Child Care Resources – Healthcare workers and essential employees are now able to submit a request for care through the department’s updated Child Care Finder. Workers can also proactively view up-to-date availability across the state using the department’s new child care map. More information for providers, essential workers and families can be found on the DCF COVID-19 Child Care webpage.
Financial Resiliency Center – The National Disability Institute offers resources and assistance to help those with disabilities and chronic health conditions cope with the COVID-19 pandemic.
Investing: Surviving a Volatile Stock Market – This University of Minnesota fact sheet suggests steps to consider if you have retirement or other investments in the stock market. The most important step is to not panic or make quick decisions.
Provide financial education to kids who are home from school – Click on this link to access Next Gen Personal Finance, where you’ll find lessons for all grade levels on topics like saving, budgeting, managing credit, and dealing with financial pitfalls.
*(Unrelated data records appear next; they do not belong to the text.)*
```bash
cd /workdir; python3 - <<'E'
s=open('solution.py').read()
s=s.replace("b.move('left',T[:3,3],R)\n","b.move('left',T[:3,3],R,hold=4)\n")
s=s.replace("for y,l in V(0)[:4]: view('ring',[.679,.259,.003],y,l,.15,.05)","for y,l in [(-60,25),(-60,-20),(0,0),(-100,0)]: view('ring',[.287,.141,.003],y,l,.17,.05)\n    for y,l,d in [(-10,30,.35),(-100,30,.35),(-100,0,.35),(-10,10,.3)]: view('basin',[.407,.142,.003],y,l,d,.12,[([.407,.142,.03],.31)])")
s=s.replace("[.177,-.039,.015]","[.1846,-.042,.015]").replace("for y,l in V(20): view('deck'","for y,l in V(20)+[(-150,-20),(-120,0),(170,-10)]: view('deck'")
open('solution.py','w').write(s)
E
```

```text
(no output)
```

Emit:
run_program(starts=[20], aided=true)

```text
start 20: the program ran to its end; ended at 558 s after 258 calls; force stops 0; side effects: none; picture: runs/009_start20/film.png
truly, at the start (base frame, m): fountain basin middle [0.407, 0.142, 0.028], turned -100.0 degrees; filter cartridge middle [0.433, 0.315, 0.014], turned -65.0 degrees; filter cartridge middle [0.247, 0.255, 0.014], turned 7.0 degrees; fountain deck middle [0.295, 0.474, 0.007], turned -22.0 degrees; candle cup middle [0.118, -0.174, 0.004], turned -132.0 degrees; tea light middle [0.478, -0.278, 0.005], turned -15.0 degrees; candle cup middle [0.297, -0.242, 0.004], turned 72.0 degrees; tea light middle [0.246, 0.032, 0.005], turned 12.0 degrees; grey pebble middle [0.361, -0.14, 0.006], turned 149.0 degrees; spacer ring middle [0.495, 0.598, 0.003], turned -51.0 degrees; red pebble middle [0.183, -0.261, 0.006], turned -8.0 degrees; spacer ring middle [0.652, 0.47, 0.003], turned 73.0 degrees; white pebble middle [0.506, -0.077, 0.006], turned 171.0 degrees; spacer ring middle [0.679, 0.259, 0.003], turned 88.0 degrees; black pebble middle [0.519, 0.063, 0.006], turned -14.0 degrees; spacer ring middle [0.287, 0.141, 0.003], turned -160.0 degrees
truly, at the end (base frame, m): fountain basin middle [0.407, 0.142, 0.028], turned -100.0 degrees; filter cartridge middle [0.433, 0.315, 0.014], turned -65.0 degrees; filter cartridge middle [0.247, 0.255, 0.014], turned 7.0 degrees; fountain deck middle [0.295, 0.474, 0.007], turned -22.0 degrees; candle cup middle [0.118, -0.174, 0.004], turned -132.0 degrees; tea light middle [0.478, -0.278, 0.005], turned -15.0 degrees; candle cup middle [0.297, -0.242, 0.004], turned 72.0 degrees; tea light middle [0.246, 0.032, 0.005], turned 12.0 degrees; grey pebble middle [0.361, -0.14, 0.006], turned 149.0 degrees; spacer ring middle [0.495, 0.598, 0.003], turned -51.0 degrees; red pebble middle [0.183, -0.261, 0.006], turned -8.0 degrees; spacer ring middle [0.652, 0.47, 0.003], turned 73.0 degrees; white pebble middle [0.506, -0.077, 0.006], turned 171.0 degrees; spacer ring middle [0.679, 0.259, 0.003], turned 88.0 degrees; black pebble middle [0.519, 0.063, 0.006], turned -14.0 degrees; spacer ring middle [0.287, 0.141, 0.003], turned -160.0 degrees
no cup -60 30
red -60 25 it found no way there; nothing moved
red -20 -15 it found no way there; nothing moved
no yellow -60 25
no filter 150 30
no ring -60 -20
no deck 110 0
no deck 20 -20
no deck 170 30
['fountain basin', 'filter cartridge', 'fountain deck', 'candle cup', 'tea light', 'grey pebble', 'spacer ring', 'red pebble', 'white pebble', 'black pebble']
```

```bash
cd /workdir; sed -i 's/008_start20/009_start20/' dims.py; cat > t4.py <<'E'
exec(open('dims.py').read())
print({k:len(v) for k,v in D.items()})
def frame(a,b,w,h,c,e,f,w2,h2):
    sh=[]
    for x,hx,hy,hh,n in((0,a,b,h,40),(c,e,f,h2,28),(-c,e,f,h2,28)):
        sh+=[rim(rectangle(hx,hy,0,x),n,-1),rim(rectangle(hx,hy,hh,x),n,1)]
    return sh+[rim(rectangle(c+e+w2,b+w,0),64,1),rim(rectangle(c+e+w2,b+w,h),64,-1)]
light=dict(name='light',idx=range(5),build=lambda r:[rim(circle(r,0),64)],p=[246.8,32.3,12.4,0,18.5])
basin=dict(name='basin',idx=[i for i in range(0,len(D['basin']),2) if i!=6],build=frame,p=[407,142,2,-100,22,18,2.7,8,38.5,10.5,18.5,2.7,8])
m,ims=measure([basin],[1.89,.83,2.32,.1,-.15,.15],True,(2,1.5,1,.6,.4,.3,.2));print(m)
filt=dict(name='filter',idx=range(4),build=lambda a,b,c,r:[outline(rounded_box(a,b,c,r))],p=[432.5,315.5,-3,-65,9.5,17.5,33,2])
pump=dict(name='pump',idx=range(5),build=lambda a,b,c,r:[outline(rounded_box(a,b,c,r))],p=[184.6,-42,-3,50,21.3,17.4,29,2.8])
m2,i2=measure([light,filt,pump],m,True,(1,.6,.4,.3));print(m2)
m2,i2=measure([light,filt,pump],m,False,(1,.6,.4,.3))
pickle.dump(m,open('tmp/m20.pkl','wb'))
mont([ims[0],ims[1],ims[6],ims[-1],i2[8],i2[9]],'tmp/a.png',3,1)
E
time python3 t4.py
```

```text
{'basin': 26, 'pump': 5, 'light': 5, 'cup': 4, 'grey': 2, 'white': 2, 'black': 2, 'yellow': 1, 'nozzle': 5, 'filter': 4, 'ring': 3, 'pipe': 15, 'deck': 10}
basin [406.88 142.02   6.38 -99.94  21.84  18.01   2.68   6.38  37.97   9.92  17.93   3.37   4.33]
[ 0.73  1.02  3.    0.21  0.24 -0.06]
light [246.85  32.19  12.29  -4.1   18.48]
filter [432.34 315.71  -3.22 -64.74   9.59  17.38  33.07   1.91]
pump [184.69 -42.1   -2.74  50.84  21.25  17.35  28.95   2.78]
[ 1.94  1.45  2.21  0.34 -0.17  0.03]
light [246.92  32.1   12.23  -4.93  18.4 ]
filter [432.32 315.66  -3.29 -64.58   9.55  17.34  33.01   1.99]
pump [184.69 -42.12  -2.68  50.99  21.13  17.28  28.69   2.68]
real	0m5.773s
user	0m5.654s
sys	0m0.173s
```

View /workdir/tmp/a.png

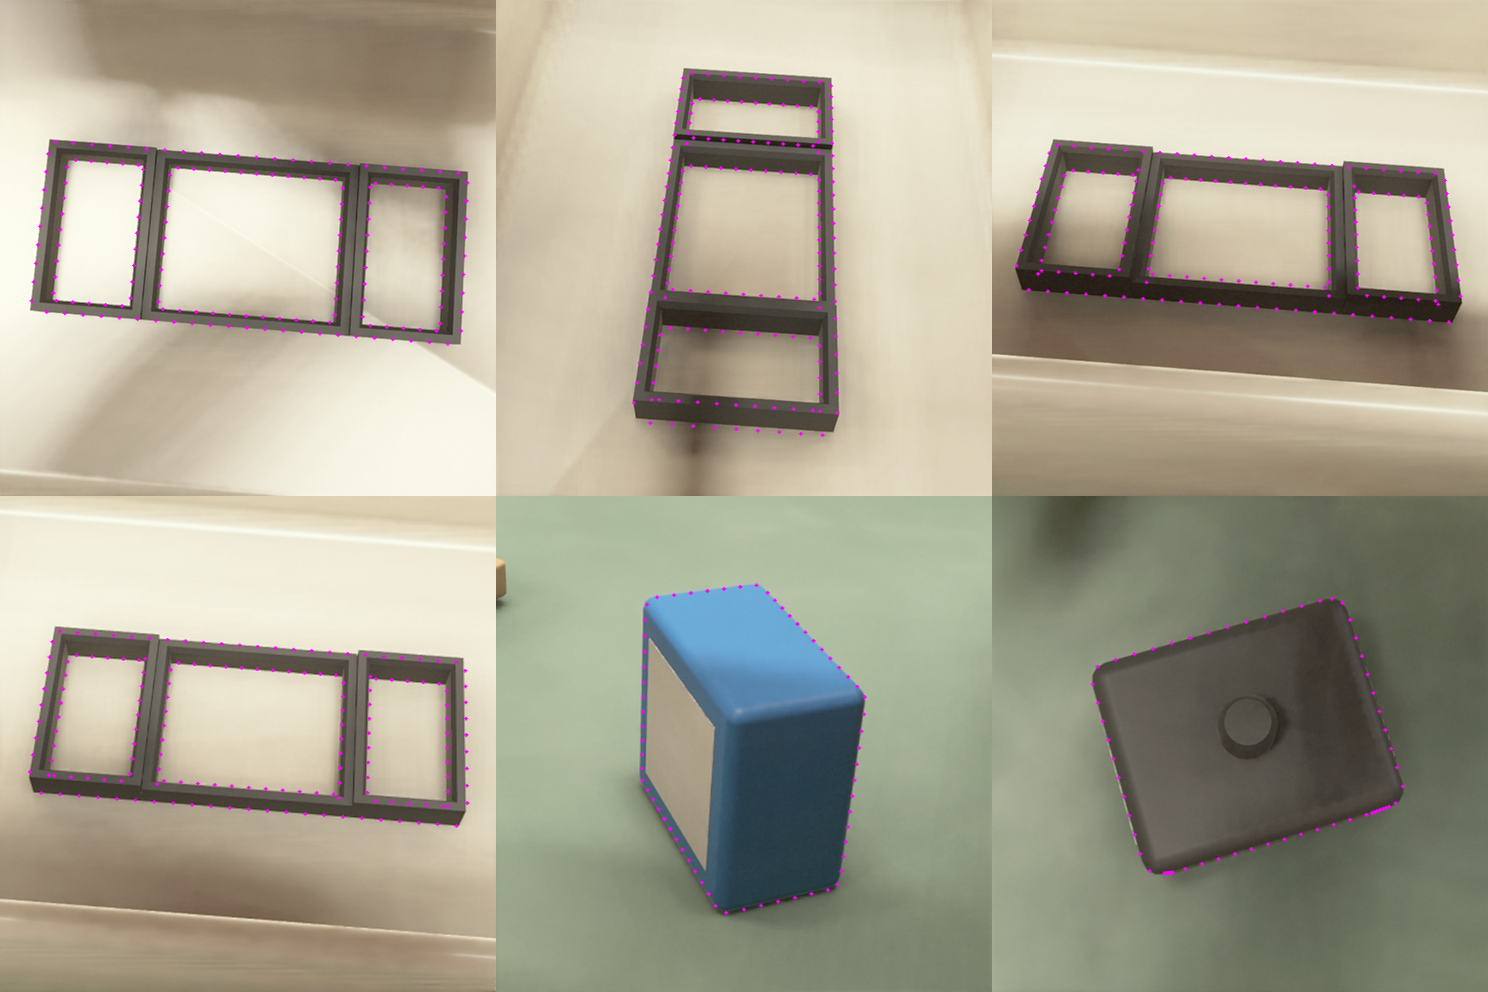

Online security tips for working from home – Some US workers and many school children may be telecommuting — working from home — due to the pandemic. The Federal Trade Commission shares helpful cybersecurity tips and links for individuals and small businesses on their recent blog post.
UW-Madison Prevention Research Center – If you are currently pregnant or a new parent, you may be concerned about the COVID-19 pandemic and how it affects you and your family. Read about the current recommendations related to the virus and pregnancy, breastfeeding, and postpartum.